Cuando era niño me gustaban
mucho los explosivos: los petardos con mecha, los mini cohetes, los
“mixtos” que eran unos papelillos con un pedazo de pólvora que al rascarlos
espesaban a petardear... y unos nuevos petardos que habían salido que tenía
forma de hatillo, en cuyo interior estaba el explosivo y había que estrellarlos
con fuerza contra el suelo para que explotaran. Recuerdo que jugábamos muchas
veces tirándonos unos a otros estos petardos a los pies y haciéndolos explotar
mientras el atacado pegaba un salto más por el susto que por el peligro real.

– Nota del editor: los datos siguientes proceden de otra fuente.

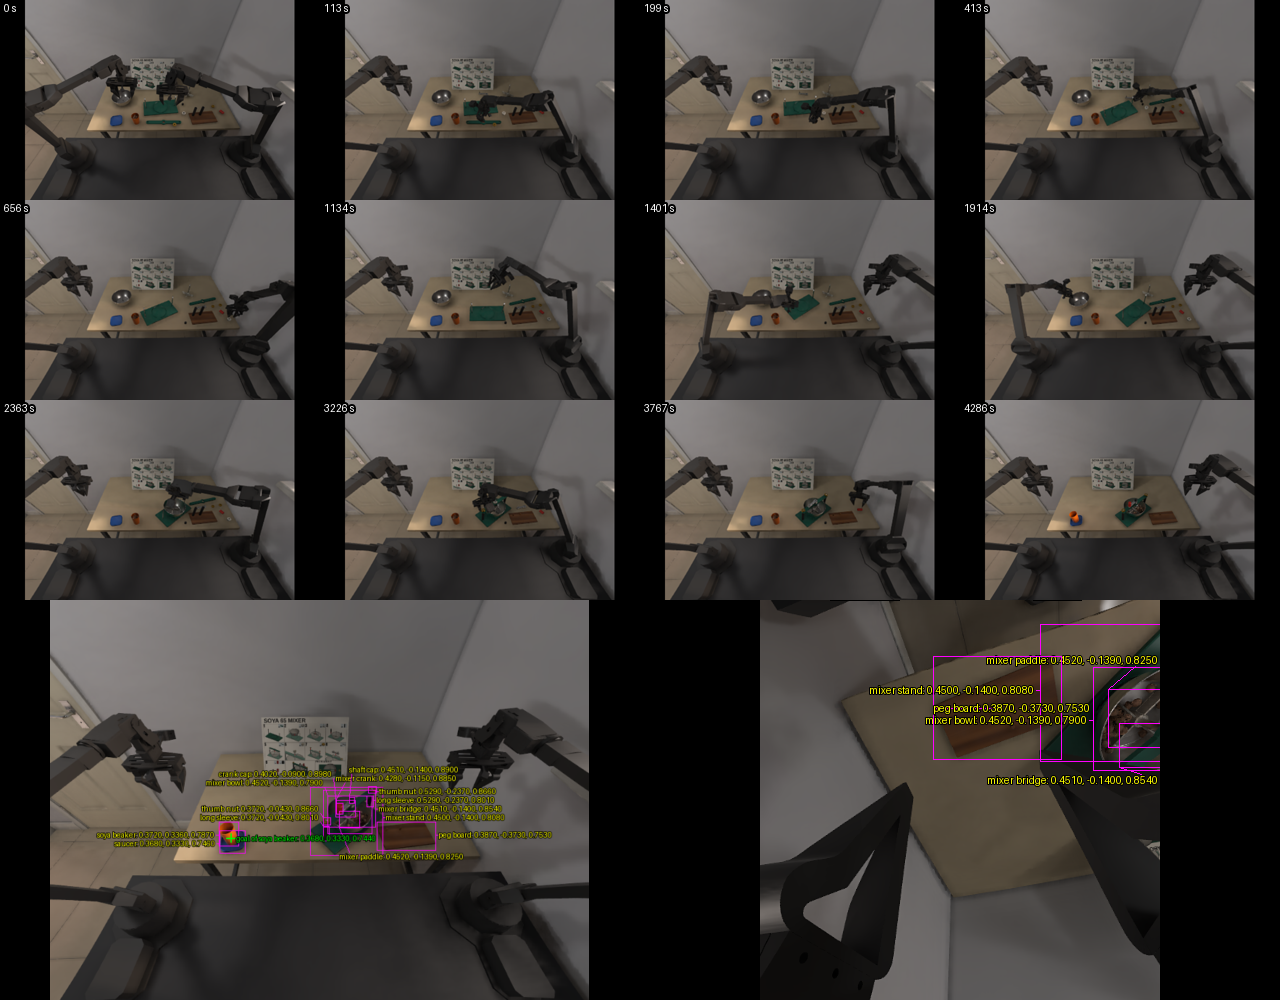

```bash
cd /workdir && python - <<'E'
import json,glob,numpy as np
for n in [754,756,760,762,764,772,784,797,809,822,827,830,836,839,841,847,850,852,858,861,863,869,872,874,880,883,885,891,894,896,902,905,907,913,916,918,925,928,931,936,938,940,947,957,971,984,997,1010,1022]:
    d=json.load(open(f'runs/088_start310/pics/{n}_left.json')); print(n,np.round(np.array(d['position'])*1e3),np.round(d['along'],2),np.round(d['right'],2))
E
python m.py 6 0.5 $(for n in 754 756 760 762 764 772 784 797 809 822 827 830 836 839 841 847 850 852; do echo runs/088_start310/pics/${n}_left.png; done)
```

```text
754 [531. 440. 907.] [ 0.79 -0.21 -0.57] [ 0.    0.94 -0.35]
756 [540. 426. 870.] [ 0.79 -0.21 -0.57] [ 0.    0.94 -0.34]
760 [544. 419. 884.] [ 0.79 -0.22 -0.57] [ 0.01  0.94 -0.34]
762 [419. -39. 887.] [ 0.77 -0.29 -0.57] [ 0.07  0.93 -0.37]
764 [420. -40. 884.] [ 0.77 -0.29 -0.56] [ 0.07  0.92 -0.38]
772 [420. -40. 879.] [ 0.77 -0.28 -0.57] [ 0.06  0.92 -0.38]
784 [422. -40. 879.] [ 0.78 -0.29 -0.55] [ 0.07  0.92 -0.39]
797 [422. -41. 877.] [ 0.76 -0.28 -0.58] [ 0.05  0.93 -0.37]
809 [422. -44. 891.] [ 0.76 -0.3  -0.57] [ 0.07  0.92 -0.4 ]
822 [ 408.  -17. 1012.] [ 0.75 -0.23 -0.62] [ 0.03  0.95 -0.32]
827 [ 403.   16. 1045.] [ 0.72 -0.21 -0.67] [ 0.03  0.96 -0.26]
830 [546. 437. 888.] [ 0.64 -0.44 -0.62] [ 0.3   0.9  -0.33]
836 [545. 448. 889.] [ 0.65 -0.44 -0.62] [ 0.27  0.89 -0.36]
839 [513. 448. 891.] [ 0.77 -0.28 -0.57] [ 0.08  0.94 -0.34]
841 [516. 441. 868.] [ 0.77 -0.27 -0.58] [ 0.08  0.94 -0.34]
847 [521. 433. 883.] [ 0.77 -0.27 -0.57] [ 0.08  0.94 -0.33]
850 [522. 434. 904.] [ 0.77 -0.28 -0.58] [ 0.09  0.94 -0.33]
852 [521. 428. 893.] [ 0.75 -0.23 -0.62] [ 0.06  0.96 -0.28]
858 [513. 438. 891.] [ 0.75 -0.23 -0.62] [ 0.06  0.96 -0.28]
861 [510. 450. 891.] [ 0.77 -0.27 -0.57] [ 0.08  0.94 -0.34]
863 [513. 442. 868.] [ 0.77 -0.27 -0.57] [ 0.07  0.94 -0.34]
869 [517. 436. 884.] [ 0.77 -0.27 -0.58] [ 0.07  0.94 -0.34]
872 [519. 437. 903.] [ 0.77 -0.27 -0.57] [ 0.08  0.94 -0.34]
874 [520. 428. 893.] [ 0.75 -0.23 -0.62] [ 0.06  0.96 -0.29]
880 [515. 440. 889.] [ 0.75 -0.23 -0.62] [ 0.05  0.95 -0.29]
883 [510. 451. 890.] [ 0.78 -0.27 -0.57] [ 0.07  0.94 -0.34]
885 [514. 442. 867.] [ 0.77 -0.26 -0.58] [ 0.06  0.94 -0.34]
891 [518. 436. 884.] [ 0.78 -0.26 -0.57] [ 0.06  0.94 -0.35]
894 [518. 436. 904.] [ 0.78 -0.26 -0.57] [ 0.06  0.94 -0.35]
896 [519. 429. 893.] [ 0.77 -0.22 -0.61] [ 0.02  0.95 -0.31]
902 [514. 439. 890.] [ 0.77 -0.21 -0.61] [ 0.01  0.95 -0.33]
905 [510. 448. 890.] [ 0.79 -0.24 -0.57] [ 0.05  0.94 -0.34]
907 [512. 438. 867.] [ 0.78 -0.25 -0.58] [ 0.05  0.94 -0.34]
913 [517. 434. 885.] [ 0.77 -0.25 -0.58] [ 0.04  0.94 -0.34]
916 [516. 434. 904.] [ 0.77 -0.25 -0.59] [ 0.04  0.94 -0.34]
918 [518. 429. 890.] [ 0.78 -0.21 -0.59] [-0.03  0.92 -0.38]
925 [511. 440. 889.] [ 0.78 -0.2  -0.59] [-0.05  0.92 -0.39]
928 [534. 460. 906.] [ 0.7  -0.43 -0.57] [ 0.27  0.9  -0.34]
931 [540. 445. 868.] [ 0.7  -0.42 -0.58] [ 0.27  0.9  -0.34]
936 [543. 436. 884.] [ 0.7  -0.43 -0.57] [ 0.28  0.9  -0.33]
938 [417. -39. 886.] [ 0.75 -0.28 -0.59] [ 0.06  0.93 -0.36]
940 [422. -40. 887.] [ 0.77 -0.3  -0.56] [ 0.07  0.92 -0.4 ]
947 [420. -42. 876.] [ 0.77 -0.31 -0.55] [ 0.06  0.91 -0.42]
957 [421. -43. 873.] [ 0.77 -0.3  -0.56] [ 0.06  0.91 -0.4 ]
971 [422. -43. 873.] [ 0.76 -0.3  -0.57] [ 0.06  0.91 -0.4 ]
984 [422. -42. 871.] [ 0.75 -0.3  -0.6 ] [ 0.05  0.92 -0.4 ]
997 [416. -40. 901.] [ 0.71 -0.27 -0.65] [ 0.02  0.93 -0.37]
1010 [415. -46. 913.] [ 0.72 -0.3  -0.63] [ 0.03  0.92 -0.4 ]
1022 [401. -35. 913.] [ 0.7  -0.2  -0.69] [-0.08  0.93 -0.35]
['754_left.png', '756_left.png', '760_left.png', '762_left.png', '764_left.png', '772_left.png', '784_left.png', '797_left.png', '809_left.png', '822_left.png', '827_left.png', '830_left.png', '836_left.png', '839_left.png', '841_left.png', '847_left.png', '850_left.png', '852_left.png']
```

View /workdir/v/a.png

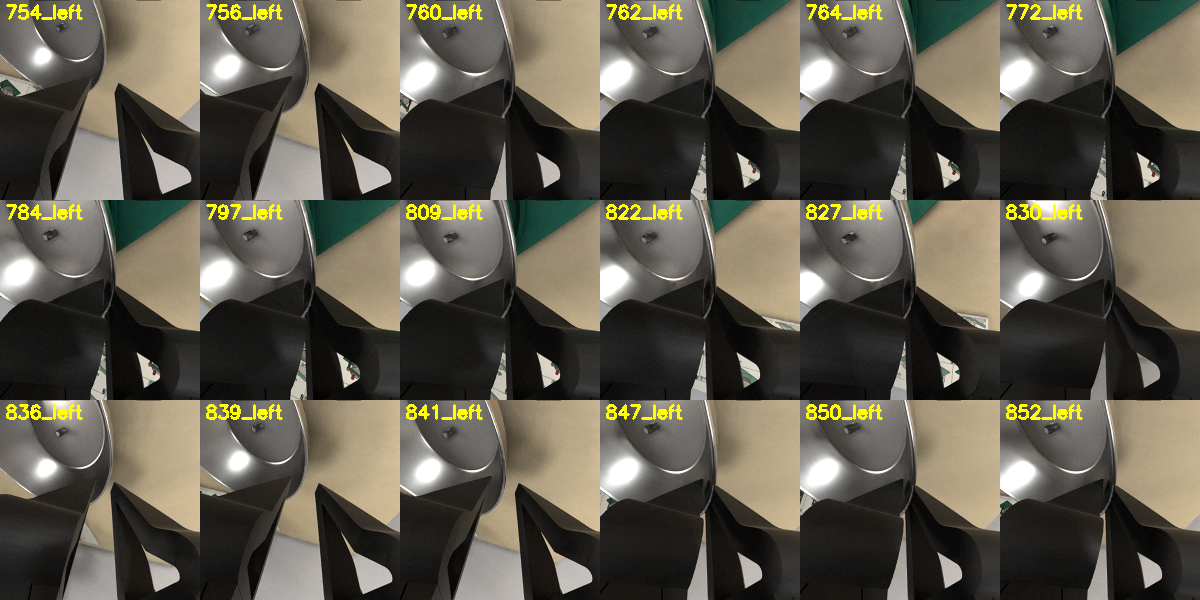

Un día volvía contento a casa, por la calle Arapiles, con
una buena provisión de esos petardos en mi bolsillo. Tan contento iba que
caminaba al trote, balanceando los brazos alegre. Pero en uno de esos
balanceos, mi mano golpeó el bolsillo y... ¿Boooom! Explotaron todos dentro de
mi bolsillo.
La gente se volvió asustada por aquél estruendo y yo aceleré
el paso porque sentía un picor no muy sano en mi muslo. Al llegar a casa, el
bolsillo había quedado chamuscado y mi muslo lleno de puntitos negros por la
explosión. Más que nada sólo fue un susto, pero me hubiera gustado
explosionarlos de otra forma.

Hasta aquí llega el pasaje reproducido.